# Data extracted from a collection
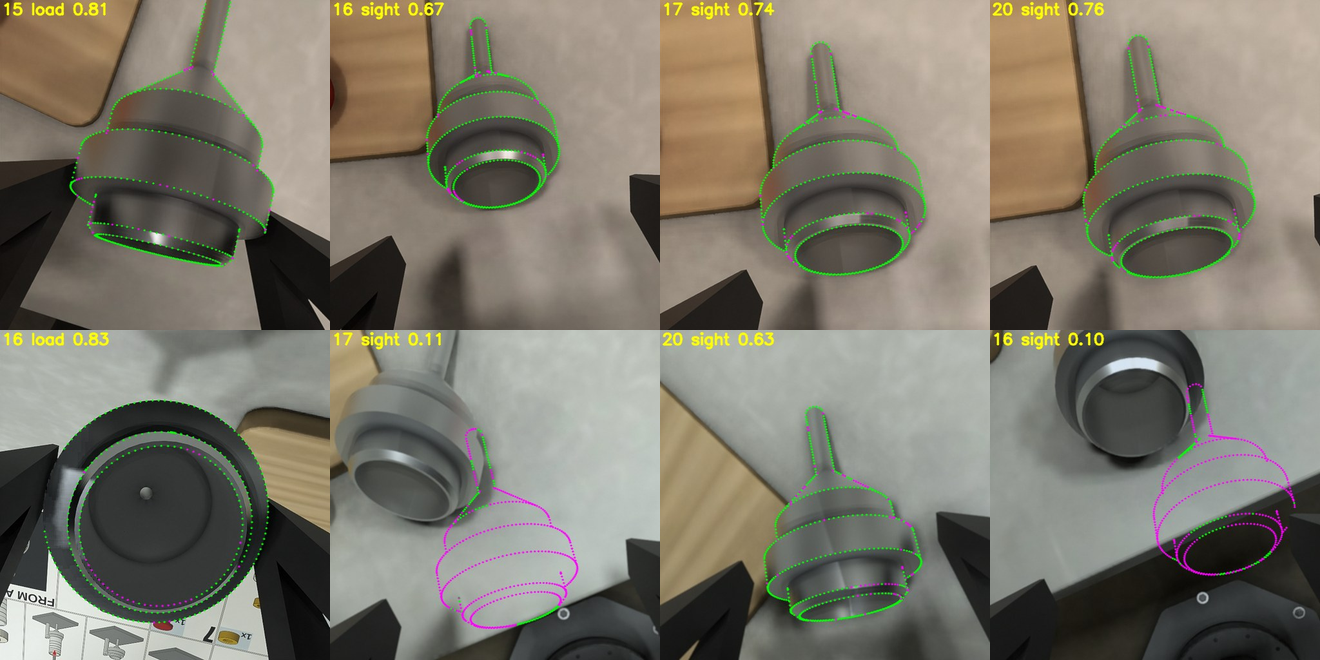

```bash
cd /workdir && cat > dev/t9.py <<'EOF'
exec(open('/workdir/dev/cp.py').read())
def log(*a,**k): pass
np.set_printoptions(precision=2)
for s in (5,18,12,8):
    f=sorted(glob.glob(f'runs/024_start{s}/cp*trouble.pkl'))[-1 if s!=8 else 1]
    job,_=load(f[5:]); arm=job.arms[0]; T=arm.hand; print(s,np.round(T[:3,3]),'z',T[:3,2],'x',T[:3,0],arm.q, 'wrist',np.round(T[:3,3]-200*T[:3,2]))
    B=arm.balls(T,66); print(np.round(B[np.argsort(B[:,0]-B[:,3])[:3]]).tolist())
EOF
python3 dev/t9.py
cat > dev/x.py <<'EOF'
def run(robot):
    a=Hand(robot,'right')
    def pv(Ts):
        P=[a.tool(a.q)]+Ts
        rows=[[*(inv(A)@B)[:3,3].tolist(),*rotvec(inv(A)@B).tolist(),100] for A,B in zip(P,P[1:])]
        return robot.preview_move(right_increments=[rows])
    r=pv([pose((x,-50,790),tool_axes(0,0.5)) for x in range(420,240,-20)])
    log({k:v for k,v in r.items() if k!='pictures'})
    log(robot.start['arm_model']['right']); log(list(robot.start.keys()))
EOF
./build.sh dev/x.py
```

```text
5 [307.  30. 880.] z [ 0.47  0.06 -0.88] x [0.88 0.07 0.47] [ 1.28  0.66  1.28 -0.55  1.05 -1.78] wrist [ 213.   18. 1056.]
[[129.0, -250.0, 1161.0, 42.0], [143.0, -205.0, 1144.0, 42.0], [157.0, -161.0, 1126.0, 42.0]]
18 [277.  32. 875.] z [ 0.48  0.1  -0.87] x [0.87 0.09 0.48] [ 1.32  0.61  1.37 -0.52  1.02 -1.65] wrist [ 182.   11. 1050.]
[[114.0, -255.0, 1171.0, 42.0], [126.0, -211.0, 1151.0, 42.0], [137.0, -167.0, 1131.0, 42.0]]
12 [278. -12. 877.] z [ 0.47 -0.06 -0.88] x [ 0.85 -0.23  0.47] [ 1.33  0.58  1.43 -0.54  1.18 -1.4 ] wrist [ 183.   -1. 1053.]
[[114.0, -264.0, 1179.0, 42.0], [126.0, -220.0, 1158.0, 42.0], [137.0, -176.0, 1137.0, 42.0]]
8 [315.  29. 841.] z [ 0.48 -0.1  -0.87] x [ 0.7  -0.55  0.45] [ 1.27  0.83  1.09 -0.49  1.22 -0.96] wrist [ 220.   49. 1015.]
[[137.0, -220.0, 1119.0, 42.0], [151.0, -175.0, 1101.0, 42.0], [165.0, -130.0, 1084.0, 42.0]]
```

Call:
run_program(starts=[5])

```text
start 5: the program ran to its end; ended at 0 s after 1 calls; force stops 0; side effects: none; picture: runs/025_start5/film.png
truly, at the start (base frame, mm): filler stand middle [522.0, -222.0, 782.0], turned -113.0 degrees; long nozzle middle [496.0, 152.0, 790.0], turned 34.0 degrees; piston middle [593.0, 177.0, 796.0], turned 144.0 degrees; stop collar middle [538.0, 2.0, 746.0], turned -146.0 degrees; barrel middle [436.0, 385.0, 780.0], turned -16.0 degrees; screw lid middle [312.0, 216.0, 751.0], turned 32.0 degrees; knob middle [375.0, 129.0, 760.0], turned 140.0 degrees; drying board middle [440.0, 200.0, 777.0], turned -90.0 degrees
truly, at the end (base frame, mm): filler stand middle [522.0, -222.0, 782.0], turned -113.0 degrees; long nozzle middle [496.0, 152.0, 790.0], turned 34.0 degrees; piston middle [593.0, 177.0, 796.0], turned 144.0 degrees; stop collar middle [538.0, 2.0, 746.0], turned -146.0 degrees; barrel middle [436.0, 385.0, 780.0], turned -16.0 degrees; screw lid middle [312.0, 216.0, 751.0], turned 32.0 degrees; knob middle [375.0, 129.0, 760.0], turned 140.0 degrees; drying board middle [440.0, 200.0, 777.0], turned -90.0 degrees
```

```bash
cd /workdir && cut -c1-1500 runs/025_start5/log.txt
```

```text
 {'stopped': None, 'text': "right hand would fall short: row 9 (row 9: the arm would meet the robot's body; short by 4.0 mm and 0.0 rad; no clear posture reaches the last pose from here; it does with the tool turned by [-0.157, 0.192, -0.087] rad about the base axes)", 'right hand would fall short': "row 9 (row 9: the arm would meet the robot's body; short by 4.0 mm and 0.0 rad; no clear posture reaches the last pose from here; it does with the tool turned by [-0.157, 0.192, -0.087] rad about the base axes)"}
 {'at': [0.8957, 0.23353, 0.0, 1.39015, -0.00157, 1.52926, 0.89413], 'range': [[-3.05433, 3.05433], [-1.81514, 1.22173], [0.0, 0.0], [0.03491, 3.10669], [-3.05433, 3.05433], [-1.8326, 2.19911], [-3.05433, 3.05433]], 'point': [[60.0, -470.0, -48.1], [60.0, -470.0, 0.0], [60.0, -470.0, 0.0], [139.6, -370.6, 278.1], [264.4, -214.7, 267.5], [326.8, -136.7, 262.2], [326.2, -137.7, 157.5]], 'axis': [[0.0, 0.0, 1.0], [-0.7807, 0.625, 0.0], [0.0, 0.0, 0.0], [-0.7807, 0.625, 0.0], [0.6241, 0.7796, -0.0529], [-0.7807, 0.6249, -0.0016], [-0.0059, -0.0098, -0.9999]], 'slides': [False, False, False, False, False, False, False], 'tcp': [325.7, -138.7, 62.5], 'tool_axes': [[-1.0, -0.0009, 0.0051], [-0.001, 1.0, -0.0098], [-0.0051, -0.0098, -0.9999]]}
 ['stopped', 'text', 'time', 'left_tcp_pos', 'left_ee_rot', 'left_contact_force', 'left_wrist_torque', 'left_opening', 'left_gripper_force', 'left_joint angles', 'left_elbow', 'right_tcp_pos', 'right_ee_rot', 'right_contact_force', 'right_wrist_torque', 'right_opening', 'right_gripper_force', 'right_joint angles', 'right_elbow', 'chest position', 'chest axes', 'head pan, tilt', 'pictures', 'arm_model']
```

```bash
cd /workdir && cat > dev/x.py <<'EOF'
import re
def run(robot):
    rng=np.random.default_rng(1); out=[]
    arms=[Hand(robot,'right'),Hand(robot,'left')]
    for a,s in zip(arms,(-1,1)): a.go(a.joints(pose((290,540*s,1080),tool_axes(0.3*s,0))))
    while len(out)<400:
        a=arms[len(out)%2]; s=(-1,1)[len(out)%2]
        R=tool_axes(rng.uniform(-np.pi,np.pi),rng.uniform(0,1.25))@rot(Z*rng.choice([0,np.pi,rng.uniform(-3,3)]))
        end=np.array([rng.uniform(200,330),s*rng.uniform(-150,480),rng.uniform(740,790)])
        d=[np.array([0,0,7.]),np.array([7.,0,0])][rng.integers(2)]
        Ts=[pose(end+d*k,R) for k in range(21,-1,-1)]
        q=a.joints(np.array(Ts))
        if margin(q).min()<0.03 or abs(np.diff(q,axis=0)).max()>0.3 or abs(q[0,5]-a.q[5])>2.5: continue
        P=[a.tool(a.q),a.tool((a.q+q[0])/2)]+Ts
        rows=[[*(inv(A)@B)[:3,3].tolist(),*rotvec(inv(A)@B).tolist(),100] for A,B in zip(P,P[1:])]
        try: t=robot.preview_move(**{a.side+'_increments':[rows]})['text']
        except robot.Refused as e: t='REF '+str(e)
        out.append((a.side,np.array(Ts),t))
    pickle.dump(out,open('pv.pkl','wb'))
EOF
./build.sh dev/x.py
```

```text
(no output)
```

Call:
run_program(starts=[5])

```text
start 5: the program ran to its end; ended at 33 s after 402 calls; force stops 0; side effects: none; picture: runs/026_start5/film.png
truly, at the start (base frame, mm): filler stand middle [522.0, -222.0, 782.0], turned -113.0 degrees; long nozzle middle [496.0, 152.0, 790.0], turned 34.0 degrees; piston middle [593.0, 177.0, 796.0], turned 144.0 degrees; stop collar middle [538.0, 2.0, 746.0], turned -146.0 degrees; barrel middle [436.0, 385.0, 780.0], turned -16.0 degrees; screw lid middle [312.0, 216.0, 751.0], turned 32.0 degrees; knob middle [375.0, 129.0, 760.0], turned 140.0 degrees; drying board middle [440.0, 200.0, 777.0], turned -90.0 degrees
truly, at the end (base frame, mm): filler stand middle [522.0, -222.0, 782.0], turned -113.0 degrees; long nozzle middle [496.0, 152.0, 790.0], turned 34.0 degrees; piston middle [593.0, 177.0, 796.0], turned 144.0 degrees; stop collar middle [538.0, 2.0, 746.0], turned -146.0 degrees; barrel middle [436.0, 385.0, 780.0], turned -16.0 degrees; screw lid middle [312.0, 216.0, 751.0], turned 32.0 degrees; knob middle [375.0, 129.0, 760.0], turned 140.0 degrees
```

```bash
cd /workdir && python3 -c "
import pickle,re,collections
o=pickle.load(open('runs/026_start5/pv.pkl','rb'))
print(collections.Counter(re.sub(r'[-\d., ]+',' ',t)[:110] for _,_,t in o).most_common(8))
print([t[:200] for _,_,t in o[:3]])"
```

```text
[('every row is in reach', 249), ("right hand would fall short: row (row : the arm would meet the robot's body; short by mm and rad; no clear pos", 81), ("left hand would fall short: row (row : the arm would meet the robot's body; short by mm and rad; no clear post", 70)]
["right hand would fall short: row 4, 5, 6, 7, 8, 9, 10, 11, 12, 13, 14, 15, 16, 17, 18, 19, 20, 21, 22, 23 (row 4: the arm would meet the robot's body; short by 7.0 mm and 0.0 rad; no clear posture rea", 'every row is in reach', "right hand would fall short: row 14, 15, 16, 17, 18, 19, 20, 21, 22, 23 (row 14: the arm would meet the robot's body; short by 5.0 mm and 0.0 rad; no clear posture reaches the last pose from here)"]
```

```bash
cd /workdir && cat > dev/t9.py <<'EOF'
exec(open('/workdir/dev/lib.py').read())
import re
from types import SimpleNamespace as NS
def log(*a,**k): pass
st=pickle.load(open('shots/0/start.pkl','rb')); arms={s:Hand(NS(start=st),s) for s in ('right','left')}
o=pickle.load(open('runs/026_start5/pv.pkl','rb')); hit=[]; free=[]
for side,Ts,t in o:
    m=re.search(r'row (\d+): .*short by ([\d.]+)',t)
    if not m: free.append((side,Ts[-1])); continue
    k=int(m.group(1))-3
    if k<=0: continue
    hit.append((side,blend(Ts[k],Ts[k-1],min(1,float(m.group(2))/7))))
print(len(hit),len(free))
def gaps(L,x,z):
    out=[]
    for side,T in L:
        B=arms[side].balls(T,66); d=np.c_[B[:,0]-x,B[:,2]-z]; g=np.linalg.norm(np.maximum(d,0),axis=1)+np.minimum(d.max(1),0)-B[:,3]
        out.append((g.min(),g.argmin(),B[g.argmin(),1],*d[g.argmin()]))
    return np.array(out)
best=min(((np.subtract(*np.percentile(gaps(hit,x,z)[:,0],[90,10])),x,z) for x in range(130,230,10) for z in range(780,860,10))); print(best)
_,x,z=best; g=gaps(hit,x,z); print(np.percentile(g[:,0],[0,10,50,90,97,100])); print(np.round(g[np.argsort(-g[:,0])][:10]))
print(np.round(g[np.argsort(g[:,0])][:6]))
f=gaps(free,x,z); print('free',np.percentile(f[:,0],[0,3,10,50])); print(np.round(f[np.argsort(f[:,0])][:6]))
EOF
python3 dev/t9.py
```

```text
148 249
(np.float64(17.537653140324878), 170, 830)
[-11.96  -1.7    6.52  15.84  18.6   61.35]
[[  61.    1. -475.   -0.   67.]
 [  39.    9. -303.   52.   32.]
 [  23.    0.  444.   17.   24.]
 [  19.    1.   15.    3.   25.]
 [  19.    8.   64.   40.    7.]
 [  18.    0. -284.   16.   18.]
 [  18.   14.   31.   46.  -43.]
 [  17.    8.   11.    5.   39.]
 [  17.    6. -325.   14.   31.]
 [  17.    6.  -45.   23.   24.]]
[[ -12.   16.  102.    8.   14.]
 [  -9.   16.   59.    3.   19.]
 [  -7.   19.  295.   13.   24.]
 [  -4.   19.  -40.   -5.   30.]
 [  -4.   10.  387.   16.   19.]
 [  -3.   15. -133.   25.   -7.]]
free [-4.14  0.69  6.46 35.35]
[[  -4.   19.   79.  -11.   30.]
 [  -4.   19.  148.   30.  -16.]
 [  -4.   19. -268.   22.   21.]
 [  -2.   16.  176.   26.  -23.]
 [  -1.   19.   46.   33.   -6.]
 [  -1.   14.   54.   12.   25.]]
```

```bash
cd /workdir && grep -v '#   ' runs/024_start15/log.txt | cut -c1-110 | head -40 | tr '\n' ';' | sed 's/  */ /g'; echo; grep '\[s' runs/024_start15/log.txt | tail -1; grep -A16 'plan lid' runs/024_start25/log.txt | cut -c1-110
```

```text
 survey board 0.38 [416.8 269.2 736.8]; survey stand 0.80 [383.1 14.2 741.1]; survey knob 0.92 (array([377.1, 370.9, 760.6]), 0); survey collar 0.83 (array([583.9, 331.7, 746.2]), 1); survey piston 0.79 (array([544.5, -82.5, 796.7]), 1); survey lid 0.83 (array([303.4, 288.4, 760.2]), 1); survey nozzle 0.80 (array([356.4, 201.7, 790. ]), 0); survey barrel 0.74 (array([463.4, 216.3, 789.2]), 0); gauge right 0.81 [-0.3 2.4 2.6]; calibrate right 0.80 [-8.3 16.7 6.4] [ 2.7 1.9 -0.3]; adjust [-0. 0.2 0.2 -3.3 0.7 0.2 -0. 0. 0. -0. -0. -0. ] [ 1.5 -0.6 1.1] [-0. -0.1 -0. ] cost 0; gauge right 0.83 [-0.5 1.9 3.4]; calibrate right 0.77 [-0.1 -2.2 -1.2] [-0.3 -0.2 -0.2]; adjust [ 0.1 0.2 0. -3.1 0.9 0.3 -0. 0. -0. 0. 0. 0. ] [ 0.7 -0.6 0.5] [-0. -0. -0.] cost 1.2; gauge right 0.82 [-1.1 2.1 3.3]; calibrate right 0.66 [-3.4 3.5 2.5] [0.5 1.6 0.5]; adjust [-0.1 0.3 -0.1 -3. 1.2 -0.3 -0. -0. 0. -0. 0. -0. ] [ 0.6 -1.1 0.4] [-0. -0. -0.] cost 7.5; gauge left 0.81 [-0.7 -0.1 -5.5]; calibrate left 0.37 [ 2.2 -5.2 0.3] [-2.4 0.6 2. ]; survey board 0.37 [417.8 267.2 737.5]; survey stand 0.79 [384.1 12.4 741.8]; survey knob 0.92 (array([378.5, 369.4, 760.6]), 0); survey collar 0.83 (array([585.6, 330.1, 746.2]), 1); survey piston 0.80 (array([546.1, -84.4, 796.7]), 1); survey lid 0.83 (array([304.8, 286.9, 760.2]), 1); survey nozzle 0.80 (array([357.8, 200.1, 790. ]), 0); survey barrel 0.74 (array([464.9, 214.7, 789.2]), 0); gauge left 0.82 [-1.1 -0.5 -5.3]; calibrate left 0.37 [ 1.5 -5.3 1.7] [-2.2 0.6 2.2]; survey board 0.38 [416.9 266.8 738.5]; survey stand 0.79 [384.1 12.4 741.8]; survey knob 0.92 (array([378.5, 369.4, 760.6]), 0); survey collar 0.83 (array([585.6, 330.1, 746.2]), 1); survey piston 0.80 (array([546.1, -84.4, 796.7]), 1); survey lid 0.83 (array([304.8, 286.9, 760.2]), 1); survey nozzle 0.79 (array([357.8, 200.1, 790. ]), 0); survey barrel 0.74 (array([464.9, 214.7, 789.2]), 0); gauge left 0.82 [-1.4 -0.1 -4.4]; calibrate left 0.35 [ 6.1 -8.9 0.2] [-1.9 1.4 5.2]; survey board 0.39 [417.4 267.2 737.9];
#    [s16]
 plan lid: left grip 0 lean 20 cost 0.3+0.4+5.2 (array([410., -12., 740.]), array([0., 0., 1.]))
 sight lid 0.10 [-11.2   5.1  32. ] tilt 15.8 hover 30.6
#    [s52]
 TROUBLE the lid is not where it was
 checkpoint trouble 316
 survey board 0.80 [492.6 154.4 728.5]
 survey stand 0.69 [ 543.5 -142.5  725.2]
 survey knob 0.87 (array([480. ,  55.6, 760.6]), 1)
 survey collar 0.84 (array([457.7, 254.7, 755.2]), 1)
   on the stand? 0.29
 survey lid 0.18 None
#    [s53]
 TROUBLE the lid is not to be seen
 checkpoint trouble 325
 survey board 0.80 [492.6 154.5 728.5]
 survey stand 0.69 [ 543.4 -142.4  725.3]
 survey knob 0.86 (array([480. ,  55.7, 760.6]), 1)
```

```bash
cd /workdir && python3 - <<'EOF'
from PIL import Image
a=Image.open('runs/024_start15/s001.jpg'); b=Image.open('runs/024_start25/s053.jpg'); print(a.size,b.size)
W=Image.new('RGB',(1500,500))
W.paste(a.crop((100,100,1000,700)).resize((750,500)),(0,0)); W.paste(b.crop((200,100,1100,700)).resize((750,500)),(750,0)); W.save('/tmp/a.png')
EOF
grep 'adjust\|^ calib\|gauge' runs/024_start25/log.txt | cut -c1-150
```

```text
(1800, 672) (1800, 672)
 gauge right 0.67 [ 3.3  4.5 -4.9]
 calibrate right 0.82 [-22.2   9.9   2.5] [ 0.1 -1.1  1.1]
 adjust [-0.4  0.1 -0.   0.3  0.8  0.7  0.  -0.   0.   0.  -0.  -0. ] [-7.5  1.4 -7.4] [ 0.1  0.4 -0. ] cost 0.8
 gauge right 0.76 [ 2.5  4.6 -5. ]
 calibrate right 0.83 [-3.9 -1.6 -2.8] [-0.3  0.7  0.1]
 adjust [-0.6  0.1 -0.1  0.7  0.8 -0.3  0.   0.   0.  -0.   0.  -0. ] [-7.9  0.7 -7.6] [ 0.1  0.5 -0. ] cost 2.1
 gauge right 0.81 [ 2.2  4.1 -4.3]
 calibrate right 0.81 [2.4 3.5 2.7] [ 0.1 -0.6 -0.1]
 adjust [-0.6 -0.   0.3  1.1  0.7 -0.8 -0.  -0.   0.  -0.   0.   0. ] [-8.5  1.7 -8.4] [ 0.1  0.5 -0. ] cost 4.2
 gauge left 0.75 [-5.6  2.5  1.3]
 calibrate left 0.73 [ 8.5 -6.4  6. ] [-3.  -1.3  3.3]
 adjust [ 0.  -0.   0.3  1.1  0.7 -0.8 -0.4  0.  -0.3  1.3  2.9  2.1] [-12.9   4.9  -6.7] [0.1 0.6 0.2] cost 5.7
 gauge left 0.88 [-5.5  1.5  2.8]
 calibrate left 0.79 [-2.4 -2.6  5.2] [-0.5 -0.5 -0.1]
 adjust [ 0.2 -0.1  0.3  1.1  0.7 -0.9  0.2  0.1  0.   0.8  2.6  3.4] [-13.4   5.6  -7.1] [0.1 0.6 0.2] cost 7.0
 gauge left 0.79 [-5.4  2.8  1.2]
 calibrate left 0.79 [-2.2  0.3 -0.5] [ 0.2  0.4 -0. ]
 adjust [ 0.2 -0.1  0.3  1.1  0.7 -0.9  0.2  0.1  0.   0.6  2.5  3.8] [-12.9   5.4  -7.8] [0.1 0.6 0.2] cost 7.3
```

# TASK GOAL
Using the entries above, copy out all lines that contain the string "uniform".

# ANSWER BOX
        R=tool_axes(rng.uniform(-np.pi,np.pi),rng.uniform(0,1.25))@rot(Z*rng.choice([0,np.pi,rng.uniform(-3,3)]))
        end=np.array([rng.uniform(200,330),s*rng.uniform(-150,480),rng.uniform(740,790)])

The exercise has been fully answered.